Let's talk about rice, baby...

While staying at my aunt's place in California I was introduced to rice milk. Till then, at least to me, rice was just that white stuff on my shelf, where it has been the neighbour of ‘Mr. Oatmeal’ and ‘Miss Pasta’ for ages. It’s the white stuff I used to eat about twice a week while growing up, never disliked and mainly had chicken as its side dish.

But since my introduction to rice milk, I started to use rice differently and experienced how versatile and convenience the little grains are (especially during a Live Below the Line week).
According to the container, rice milk includes two main ingredients: rice (indeed, very surprising) and water. To me, it sounded like something I should be able to make myself. So I did…

Rice Milk
In order to make rice milk one takes 1 cup of long grain/brown rice and 4 cups of water. So called ‘Minute Rice’ is not that suitable for making rice milk. Next put both ingredients in a pan and boil for two hours on a low heat.
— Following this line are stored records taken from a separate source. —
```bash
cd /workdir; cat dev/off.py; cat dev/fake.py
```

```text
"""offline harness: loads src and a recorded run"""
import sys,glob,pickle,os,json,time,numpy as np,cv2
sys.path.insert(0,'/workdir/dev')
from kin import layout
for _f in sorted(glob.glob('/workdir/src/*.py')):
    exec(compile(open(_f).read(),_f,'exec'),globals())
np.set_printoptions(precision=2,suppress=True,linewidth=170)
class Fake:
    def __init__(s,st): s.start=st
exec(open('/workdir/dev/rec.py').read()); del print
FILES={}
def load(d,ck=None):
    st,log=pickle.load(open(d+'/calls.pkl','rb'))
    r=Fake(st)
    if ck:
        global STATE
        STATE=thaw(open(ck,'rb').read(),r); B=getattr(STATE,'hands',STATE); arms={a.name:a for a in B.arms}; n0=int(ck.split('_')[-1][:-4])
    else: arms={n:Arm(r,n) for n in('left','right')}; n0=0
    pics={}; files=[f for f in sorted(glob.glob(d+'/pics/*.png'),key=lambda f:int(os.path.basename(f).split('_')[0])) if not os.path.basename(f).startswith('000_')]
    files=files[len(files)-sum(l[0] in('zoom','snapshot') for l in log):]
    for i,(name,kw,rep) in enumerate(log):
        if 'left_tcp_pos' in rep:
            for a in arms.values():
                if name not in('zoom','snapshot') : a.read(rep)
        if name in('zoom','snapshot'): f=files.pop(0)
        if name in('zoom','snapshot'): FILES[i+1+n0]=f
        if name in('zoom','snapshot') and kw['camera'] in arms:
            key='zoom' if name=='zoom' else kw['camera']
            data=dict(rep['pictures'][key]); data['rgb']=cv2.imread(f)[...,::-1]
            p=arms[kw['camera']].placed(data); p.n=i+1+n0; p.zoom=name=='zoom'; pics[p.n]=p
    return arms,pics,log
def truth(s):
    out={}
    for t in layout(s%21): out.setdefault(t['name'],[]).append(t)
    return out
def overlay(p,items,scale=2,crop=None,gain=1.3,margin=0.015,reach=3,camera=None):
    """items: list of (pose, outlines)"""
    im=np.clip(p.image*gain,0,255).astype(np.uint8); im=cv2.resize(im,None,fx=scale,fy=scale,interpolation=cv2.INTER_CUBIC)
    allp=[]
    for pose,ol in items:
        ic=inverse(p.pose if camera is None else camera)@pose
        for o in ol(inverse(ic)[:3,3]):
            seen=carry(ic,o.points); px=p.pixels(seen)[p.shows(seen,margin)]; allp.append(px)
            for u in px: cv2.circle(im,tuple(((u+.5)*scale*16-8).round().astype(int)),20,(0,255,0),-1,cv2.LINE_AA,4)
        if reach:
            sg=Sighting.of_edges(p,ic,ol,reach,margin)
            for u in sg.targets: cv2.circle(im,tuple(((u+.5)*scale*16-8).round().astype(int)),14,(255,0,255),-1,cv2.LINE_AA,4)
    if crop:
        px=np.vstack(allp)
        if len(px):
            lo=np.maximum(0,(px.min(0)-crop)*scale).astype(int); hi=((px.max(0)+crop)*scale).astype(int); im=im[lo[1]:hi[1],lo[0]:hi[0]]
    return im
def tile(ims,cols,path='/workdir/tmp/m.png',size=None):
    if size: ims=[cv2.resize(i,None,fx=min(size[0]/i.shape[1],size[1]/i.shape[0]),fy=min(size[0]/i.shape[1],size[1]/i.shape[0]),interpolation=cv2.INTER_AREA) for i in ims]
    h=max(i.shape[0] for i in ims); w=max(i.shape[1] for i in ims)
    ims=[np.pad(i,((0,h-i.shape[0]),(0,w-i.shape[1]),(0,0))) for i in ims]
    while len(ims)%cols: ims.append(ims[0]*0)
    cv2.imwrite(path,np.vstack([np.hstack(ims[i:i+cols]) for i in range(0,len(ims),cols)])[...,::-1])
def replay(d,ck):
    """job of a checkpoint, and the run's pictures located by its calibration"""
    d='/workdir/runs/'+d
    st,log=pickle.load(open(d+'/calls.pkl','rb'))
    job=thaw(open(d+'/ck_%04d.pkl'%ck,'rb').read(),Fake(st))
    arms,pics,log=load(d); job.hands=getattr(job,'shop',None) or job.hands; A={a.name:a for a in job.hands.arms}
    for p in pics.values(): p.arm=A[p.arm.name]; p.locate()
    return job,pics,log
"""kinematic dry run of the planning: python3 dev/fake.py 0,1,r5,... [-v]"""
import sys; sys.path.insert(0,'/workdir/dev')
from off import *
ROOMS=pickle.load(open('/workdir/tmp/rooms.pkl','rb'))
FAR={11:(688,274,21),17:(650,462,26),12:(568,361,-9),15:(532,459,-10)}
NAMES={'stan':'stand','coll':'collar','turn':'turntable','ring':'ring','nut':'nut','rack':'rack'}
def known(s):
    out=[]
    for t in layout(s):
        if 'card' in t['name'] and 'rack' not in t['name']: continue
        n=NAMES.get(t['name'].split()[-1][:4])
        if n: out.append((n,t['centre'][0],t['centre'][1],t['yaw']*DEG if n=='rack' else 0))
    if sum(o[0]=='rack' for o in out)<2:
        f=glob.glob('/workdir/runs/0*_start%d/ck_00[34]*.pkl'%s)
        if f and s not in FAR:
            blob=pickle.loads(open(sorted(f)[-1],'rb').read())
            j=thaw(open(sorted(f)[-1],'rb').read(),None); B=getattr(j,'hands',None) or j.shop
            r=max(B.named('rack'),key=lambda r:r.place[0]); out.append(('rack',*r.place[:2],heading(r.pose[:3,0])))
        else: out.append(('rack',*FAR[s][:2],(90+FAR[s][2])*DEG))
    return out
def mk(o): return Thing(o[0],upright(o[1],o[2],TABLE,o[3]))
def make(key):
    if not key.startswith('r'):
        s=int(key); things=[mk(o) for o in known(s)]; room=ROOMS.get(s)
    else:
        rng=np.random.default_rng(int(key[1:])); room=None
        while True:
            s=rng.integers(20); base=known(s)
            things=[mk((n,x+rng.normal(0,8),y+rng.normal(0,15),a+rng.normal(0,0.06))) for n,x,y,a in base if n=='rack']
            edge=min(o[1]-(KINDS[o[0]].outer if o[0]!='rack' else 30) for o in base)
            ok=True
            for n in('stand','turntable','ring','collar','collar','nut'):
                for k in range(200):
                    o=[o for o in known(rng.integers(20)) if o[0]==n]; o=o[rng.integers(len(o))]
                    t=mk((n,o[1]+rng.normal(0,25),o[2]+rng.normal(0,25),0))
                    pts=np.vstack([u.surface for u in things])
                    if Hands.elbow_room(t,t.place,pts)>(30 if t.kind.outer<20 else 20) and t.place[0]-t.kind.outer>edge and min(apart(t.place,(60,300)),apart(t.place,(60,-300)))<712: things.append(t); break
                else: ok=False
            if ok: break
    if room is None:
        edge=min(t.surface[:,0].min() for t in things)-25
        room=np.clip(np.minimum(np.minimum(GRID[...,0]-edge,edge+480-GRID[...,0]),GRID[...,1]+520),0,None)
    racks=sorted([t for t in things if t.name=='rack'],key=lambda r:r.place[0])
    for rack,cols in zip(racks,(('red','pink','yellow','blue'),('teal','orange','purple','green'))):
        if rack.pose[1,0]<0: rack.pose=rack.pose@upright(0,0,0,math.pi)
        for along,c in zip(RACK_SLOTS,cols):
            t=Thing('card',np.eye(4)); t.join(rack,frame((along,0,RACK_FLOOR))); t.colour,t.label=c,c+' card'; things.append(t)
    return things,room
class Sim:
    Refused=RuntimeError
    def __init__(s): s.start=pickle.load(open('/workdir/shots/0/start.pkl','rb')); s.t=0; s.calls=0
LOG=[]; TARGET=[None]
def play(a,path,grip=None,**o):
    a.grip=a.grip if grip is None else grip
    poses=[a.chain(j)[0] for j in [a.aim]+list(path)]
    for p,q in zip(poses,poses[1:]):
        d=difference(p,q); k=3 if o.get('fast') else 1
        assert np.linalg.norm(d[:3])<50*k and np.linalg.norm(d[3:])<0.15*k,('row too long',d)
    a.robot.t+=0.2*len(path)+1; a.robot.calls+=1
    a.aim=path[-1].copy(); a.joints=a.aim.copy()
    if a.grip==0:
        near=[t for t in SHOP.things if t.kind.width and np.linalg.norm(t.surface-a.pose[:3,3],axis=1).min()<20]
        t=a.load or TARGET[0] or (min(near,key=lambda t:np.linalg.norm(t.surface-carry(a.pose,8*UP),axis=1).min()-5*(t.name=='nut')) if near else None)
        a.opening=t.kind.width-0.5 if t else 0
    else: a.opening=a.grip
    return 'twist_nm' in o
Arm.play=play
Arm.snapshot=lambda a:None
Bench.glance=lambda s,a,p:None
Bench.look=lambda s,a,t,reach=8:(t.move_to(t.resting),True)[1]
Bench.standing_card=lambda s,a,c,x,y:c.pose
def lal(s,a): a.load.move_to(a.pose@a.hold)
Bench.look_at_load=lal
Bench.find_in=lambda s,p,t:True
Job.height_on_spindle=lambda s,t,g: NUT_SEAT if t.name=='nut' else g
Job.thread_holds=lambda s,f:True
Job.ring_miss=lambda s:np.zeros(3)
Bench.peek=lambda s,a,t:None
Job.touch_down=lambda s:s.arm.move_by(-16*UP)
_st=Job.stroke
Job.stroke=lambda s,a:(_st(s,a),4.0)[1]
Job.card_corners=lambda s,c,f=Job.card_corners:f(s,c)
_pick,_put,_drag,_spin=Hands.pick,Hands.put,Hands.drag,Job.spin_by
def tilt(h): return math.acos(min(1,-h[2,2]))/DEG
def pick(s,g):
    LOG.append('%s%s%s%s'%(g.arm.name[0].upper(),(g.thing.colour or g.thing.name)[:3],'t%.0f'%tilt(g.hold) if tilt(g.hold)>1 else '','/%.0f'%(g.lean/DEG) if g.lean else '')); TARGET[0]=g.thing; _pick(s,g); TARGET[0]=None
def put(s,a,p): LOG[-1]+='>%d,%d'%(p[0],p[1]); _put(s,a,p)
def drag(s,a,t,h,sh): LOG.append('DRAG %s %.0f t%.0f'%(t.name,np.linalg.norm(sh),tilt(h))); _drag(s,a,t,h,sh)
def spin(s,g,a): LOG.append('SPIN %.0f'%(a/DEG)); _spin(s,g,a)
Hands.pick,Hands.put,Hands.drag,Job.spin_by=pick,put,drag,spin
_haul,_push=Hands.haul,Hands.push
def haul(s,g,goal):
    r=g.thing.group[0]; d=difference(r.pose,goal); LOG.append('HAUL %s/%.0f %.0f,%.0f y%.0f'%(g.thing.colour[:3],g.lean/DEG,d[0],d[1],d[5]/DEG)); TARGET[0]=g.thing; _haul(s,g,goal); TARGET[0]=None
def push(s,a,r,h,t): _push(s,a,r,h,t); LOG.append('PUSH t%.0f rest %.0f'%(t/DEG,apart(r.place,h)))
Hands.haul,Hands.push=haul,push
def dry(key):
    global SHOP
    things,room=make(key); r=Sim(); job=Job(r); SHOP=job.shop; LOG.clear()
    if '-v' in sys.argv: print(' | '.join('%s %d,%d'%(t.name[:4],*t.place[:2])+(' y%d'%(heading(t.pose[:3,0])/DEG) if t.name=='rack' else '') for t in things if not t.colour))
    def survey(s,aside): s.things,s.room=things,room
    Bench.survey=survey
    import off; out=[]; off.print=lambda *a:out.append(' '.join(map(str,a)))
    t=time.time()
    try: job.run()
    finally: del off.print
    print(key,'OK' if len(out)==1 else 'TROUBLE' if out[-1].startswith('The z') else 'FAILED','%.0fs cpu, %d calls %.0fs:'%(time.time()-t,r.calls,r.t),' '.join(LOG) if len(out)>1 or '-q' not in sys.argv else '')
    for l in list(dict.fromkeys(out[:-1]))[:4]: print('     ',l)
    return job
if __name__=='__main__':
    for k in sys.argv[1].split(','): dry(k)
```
Two hours in long… While boiling the rice on my first ‘home made rice milk trip’ I passed different stations  called ‘Hmm.. The Rice Is Getting Dry… I Will Add Some Water’….. ‘The Rice Is Getting Dry Again… Why Isn’t adding water Mentioned In The Recipe?!?’….. ‘Looks Fine To Me… Still An Hour Left Though…’…. ‘More Water?!?!’… ‘Is It Really Two Hours? Why?’….. ‘Hmm.. Maybe 1.5Hours Will Do?’… ‘More Water..agaaain’…. ‘Done!’….

After boiling the rice past-different-stages-of-being-done, let the not-that-tasty-looking-stuff cool down. Don’t drain it! In the meantime try to locate the blender and some empty glass bottles (I wouldn’t recommend beer bottles, but jus bottles will do perfectly). Once found (and after the rice-stuff cooled down) blend the overcooked rice in the blender and pour the mixture in another pan. In case you’re thinking ‘but this looks like glue?!?!’.... you nailed it!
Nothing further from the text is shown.